The Company has established the EIP cash bonus plan and the Company intends that EIP awards will satisfy any applicable requirements as performance-based compensation within the meaning of Section 162(m) of the Code. Payouts under the EIP are subject to maximum awards established by the Compensation Committee for the Named Executive Officers annually in March based upon Company performance against a targeted financial objective (the “2007 Maximum Awards”). The EIP permits the Compensation Committee to use its discretion, which is referred to as “negative”, because the Compensation Committee may decide to award a participant less than the 2007 Maximum Award, but not more. Since the EIP’s inception, in the exercise of its discretion under the plan, the Compensation Committee has followed a practice of determining actual award amounts relative to attainment of the same performance measures and award targets applicable to participants in the Company’s Global Management Incentive Plan (“GMIP”) which is offered to selected executives other than the Named Executive Officers. These performance measures are determined by the Compensation Committee annually.

On March 11, 2008, the Compensation Committee (i) certified the attainment of the performance goal established for the 2007 performance period, (ii) exercised its negative discretion to approve the payout of an amount in March 2008 for each of the Named Executive Officers based on the 2007

 

3


performance of the Company and the executive, which amount in each case was less than the participant’s 2007 Maximum Award and (iii) established the performance goal and maximum awards for 2008 for each of the Named Executive Officers.

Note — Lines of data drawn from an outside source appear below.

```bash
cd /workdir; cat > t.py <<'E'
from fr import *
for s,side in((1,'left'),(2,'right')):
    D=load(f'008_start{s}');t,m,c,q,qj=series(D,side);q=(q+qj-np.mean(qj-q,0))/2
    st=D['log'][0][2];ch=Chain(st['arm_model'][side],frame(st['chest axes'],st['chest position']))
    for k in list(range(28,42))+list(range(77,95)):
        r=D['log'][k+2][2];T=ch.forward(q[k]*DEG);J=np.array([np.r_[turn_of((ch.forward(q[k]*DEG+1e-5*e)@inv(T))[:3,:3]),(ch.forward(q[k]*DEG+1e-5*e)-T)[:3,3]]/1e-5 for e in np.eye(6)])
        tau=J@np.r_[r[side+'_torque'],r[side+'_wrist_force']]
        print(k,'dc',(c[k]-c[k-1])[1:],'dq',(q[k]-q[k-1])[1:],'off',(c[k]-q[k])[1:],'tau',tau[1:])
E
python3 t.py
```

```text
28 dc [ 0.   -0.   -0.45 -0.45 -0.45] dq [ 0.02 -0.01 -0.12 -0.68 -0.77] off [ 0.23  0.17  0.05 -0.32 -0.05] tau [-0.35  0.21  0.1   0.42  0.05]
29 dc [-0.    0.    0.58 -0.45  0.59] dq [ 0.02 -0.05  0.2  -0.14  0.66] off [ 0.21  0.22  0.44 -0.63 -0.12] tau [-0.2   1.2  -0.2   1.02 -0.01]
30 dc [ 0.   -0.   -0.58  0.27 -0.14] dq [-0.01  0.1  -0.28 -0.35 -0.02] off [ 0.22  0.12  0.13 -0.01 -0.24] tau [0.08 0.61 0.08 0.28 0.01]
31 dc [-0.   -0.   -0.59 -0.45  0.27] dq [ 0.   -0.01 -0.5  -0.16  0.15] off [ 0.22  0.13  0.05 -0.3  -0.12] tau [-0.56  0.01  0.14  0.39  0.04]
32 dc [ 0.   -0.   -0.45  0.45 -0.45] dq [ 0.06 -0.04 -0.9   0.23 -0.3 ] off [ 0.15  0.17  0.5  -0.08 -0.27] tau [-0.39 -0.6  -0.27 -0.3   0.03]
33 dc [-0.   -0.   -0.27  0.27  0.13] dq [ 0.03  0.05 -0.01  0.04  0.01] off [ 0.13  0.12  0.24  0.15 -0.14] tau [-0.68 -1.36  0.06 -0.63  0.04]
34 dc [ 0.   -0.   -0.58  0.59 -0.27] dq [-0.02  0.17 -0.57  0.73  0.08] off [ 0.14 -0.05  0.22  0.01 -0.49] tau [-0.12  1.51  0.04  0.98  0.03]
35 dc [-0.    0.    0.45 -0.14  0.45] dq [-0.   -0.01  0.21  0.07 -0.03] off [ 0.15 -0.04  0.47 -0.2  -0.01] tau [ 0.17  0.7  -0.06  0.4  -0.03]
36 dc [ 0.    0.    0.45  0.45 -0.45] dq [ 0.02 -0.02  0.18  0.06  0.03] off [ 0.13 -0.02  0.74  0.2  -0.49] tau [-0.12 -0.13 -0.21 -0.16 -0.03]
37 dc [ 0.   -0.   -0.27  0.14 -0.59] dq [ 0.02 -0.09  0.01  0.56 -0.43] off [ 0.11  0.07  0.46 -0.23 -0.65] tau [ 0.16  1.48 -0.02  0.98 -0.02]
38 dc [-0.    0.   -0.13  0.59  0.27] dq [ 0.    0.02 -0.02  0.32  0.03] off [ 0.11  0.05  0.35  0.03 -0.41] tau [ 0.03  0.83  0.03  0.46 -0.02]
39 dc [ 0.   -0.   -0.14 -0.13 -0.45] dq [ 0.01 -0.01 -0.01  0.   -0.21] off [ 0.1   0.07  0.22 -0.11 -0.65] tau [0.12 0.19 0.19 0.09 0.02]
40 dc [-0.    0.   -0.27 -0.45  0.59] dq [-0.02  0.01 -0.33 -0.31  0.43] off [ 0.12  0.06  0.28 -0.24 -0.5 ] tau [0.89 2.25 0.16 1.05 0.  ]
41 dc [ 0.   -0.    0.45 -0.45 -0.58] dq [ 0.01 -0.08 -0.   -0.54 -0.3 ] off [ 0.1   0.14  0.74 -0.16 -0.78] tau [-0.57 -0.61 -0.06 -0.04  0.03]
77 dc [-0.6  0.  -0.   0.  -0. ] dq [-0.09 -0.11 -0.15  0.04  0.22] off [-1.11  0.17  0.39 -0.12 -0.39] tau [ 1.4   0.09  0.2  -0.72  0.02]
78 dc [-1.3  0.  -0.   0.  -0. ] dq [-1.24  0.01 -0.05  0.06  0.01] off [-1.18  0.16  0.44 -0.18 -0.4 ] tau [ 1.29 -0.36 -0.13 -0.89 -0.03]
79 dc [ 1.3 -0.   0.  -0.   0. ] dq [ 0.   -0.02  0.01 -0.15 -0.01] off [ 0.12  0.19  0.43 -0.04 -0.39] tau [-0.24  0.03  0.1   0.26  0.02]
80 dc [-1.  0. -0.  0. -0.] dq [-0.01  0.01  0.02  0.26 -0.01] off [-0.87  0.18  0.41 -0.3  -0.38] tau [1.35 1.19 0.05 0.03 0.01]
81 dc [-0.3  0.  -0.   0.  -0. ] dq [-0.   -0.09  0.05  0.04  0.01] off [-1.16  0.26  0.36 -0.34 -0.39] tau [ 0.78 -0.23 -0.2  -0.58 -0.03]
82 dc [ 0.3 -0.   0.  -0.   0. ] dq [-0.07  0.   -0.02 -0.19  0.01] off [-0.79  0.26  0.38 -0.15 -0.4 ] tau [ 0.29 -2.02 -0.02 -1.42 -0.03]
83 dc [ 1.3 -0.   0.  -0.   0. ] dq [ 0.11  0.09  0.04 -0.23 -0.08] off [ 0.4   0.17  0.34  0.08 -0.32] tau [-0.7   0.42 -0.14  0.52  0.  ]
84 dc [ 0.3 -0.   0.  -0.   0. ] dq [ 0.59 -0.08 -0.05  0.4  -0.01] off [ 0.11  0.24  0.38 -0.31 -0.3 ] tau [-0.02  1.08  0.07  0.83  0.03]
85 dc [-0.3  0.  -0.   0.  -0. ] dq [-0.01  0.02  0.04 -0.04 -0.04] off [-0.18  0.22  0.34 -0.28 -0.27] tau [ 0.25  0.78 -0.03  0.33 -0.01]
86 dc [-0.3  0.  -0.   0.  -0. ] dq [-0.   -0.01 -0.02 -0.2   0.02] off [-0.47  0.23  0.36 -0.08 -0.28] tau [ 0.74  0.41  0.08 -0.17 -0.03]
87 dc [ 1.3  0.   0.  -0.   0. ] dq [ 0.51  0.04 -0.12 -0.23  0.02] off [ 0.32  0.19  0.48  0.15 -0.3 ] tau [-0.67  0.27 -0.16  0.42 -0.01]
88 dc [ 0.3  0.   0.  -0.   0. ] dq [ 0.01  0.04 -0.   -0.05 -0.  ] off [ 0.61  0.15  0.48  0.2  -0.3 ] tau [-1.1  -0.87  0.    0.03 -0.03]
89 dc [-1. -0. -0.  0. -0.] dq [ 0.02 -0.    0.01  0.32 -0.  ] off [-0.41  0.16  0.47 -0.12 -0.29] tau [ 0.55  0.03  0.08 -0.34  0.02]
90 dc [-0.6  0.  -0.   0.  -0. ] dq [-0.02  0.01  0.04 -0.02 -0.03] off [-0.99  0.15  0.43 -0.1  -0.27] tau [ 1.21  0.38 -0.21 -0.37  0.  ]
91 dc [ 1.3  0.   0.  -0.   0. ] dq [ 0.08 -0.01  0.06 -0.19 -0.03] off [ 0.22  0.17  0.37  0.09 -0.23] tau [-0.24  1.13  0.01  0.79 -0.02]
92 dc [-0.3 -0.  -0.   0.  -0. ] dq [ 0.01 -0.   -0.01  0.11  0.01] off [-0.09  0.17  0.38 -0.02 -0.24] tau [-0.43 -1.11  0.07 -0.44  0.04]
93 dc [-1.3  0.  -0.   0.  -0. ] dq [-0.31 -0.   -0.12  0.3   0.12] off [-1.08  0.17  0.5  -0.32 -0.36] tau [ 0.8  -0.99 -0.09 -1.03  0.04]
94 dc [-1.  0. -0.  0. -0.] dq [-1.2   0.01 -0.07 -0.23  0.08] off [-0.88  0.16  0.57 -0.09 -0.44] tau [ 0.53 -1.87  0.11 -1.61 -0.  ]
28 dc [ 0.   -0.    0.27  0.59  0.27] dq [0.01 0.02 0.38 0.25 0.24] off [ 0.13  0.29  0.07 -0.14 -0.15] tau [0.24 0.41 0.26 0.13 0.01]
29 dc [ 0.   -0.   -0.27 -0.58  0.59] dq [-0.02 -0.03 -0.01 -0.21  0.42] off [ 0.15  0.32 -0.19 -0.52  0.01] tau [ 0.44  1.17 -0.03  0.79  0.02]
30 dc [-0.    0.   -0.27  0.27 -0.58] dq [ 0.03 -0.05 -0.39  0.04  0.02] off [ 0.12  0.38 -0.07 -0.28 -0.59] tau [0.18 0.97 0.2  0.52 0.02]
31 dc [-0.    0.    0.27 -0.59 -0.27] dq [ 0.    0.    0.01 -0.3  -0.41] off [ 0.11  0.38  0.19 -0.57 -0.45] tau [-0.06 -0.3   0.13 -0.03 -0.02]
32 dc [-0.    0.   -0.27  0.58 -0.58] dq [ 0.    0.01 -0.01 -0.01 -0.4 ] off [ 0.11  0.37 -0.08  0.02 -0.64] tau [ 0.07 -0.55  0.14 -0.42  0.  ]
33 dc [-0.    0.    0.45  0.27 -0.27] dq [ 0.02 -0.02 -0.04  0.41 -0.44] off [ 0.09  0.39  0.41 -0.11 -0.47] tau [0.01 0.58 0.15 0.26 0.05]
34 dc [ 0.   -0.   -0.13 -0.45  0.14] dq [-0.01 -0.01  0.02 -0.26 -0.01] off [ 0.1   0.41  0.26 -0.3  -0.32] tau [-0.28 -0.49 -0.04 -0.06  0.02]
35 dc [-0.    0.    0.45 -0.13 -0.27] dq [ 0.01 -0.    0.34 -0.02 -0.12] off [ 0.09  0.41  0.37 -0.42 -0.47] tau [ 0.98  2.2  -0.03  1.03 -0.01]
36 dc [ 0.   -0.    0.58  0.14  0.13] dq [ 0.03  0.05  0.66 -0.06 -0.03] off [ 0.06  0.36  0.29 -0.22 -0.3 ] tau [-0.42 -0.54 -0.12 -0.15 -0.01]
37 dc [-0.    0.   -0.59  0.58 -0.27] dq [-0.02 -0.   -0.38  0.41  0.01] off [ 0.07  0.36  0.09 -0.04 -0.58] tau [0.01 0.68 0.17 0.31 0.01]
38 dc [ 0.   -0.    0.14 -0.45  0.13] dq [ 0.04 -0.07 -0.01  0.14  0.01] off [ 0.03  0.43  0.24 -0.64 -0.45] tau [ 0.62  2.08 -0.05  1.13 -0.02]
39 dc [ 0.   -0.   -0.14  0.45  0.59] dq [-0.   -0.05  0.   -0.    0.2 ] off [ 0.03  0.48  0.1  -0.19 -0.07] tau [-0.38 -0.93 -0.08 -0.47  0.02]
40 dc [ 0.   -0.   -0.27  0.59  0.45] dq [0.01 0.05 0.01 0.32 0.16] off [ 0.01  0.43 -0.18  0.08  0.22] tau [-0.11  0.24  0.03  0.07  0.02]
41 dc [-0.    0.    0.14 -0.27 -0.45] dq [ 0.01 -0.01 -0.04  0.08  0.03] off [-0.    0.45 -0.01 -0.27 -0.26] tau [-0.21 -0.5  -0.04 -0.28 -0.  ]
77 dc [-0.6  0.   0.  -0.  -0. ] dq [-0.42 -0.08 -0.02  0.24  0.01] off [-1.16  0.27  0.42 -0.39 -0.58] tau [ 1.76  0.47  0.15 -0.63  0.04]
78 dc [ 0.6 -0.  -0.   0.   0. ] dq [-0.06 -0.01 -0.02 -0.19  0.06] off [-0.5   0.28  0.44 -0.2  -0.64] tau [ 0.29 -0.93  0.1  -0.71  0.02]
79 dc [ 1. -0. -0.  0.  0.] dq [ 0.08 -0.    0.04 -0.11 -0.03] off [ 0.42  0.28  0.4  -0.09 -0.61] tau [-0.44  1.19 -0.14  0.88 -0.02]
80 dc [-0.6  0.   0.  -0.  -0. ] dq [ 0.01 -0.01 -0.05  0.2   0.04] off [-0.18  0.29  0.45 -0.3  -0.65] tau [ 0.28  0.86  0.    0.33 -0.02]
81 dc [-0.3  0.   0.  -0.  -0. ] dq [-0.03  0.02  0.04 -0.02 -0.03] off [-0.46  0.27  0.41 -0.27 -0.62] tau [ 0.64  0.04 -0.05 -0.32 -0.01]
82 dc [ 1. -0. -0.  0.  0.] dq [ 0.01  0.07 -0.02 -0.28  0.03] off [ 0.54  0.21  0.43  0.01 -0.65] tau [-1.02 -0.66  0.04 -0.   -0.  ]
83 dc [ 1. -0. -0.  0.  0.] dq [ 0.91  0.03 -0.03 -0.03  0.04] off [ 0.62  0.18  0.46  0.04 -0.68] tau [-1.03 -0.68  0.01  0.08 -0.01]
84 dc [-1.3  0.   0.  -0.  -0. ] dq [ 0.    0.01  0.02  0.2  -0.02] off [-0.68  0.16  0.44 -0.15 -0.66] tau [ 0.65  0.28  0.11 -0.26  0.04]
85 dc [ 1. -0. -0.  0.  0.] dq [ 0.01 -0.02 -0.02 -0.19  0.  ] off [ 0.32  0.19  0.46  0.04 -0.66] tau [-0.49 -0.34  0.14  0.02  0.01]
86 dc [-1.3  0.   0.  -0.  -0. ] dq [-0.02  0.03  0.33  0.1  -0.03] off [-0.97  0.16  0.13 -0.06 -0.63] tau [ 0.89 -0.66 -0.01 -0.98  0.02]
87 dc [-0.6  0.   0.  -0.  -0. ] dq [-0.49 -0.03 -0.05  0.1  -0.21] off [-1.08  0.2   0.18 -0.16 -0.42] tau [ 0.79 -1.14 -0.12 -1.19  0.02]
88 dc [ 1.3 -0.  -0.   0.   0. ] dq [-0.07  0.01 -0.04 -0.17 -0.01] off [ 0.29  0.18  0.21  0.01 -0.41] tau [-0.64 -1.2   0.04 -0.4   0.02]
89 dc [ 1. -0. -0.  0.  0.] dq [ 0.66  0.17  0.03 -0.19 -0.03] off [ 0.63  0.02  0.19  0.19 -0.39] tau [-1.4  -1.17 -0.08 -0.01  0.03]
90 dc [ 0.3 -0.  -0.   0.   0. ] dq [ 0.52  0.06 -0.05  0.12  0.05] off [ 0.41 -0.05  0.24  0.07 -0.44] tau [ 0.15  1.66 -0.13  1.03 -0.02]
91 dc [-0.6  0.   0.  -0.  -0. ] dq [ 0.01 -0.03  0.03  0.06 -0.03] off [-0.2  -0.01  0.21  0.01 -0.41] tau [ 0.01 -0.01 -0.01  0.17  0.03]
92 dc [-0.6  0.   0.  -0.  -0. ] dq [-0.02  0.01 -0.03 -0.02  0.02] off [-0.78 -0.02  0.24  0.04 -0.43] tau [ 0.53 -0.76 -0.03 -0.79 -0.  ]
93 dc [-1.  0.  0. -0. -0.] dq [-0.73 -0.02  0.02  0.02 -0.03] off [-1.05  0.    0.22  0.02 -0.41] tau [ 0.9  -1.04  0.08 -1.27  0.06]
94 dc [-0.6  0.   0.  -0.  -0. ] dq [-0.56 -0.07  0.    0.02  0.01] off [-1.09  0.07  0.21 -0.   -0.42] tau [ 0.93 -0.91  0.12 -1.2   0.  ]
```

2007 EIP Approved Awards (and GMIP Award to Chief Financial Officer)

The 2007 EIP approved awards authorized by the Compensation Committee to payment for each Named Executive Officer are:

 

Name

   Award ($)

Kevin Sharer

   $ 1,530,000

Fabrizio Bonanni

   $ 550,000

Dennis Fenton

   $ 725,000

George Morrow

   $ 640,000

Roger Perlmutter

   $ 605,000

Specific performance areas that the Compensation Committee evaluated in exercising its negative discretion included the individual performance of each Named Executive Officer and Company performance with respect to the Company’s 2007 GMIP measures which included: revenue growth and adjusted earnings per share growth; delivering the best pipeline; competing successfully; ensuring supply and better managing risk; and developing our staff. The Company’s performance against these 2007 GMIP measures yielded a composite score of approximately 118%. While the revenue goal was not met, largely due to regulatory and reimbursement challenges impacting our ESA products, the adjusted earnings per share growth was near the original target level, partly as a result of the Company’s restructuring plan implemented during 2007. These results, combined with results achieved for the other GMIP goals, informed the Compensation Committee’s exercise of negative discretion on the 2007 annual EIP cash incentive awards.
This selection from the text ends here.